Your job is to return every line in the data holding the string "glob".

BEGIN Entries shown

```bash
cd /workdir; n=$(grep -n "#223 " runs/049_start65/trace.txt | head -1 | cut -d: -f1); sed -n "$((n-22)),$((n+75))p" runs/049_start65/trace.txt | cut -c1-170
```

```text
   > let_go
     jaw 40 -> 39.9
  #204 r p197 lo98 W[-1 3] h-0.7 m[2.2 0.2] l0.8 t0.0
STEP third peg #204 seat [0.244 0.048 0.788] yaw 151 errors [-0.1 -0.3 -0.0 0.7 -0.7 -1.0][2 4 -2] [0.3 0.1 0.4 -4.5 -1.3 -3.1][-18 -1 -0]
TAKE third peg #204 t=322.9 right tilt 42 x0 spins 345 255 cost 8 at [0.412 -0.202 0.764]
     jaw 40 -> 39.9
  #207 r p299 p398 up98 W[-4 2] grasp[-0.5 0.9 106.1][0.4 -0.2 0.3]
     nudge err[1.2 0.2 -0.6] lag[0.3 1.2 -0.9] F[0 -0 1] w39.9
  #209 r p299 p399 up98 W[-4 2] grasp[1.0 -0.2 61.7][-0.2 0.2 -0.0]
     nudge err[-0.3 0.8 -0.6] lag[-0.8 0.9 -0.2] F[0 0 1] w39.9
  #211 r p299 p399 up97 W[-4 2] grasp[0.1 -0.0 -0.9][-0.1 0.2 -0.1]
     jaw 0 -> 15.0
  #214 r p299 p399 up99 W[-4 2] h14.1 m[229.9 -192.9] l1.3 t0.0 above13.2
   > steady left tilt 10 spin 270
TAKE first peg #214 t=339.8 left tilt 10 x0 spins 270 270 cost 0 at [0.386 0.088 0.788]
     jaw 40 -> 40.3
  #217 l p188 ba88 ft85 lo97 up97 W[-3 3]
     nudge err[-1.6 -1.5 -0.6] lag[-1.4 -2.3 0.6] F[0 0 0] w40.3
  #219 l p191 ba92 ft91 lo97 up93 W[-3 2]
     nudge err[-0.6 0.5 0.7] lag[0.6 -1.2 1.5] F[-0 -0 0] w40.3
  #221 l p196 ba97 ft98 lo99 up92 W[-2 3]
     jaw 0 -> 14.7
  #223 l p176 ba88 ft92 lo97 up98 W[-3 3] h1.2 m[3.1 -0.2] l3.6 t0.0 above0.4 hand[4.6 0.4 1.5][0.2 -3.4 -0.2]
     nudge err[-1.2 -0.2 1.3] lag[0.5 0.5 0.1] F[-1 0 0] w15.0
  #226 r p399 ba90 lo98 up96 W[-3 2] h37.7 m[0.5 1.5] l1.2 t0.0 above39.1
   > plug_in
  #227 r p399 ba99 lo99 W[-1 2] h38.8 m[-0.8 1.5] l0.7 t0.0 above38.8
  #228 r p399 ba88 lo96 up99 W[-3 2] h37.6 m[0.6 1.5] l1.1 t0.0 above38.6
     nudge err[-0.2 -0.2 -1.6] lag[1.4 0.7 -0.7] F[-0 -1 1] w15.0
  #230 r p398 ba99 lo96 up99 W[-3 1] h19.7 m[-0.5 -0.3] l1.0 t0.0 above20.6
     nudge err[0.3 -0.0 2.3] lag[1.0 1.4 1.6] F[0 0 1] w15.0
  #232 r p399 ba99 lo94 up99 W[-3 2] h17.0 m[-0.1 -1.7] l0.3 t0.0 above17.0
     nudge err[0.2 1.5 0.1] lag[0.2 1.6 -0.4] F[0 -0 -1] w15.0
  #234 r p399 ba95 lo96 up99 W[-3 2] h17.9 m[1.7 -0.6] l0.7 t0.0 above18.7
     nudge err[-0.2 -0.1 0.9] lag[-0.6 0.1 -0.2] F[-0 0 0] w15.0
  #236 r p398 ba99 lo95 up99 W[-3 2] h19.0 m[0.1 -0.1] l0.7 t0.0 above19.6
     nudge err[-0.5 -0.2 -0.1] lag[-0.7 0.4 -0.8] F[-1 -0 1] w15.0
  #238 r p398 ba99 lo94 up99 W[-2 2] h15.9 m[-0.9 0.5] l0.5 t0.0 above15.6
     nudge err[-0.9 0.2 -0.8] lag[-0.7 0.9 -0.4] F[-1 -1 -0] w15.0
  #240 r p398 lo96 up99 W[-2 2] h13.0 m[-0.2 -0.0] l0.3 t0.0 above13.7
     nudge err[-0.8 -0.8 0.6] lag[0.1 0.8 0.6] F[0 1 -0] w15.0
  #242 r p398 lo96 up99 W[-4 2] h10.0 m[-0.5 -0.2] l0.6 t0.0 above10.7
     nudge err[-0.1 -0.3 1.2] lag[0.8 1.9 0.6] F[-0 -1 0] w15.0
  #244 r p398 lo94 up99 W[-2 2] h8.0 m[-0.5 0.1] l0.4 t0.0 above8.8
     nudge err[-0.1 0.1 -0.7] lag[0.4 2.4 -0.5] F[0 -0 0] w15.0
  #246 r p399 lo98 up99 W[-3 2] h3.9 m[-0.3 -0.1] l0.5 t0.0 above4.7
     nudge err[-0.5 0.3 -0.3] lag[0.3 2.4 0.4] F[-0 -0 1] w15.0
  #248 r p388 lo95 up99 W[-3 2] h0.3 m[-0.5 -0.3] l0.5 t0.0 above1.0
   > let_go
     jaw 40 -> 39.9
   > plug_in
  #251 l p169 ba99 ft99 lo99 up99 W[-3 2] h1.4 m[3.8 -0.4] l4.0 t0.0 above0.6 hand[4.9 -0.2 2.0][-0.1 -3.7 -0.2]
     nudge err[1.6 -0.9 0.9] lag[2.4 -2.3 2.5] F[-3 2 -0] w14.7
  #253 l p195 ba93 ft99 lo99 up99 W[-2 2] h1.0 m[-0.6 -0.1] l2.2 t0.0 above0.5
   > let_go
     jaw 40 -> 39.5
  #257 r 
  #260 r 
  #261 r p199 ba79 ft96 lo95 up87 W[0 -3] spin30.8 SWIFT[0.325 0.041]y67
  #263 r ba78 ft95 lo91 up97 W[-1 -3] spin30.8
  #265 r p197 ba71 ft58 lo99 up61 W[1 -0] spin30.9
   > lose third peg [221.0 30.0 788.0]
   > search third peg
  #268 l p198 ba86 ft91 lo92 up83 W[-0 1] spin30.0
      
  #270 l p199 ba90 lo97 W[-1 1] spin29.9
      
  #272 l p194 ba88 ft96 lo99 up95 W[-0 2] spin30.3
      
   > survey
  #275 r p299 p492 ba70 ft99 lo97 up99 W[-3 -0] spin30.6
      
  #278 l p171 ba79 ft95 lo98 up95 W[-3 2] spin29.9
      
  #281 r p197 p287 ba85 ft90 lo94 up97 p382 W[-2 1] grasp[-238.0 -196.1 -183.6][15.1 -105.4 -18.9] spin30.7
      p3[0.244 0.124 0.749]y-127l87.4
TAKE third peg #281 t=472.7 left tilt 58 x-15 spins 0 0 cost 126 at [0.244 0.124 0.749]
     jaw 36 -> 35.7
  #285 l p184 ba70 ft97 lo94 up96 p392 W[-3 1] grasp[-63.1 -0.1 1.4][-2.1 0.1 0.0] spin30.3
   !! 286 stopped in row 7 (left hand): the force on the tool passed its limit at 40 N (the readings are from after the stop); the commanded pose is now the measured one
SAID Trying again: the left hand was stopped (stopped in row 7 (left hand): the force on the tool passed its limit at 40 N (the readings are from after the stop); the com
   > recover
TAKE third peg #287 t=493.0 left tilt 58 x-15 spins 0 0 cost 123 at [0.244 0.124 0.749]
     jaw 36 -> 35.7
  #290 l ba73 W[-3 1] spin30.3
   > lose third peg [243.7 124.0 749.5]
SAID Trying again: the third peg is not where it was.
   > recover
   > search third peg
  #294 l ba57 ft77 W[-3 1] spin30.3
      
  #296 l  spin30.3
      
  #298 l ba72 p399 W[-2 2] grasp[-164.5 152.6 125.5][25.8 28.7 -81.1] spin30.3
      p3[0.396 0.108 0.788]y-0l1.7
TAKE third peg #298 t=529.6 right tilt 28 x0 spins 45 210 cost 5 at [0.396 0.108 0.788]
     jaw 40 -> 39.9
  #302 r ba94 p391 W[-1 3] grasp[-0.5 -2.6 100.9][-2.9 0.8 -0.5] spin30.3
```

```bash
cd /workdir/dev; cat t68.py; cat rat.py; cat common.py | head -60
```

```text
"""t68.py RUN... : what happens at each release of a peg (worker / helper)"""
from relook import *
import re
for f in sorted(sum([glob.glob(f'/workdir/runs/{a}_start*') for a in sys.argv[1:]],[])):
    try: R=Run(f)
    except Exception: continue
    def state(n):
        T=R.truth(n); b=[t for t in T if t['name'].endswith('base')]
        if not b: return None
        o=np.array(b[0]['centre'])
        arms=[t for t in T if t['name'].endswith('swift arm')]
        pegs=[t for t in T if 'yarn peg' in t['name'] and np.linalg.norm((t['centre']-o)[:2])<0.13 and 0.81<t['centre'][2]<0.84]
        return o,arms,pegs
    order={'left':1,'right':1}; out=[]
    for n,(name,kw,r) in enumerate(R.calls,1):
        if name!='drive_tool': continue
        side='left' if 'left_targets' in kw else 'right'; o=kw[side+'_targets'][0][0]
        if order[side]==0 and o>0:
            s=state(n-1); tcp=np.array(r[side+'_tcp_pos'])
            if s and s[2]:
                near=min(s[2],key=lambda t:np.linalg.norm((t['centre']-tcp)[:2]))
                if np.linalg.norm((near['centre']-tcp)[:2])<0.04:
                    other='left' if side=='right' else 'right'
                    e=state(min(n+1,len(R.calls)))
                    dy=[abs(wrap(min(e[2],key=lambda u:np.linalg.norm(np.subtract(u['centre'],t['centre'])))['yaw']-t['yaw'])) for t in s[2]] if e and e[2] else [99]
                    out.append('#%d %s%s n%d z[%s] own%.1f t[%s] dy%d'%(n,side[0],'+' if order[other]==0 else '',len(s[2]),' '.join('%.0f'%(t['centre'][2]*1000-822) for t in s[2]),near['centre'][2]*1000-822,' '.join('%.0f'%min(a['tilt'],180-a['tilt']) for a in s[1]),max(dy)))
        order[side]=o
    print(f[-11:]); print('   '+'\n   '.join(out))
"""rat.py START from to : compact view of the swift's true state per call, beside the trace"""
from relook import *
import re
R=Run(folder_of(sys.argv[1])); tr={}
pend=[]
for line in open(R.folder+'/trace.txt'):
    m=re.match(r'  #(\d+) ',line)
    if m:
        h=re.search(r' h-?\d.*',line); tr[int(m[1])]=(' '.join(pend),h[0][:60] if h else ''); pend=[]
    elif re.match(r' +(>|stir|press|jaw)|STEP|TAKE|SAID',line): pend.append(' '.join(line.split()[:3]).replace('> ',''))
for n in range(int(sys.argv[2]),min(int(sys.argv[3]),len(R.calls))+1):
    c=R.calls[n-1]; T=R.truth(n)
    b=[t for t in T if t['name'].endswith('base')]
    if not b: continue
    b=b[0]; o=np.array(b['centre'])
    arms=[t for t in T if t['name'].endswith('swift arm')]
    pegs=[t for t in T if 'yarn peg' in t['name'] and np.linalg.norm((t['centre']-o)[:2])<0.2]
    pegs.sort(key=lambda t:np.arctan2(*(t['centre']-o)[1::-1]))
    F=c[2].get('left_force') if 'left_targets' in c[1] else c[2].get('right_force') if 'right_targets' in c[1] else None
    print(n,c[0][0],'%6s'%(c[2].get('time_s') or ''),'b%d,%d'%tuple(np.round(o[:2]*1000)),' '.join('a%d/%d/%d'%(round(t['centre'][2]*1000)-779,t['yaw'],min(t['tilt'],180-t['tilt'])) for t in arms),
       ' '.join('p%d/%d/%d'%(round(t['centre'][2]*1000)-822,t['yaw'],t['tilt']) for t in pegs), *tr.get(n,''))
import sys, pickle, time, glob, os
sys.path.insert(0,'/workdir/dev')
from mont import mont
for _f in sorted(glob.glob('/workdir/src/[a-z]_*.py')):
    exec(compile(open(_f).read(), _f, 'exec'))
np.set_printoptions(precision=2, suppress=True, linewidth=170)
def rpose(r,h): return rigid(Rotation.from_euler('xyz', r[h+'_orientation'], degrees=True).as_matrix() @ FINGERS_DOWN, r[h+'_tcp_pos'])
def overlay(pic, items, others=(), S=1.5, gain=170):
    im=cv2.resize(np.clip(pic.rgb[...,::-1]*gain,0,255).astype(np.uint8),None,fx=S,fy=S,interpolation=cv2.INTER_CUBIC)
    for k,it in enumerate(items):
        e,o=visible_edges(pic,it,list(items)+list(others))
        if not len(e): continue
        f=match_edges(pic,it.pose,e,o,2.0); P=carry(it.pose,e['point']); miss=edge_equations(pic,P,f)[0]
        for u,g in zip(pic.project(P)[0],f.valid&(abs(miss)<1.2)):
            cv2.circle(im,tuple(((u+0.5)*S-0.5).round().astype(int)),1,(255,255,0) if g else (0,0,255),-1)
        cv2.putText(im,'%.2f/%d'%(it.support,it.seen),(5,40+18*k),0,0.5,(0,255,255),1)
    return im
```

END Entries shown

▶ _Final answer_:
for f in sorted(sum([glob.glob(f'/workdir/runs/{a}_start*') for a in sys.argv[1:]],[])):
import sys, pickle, time, glob, os
for _f in sorted(glob.glob('/workdir/src/[a-z]_*.py')):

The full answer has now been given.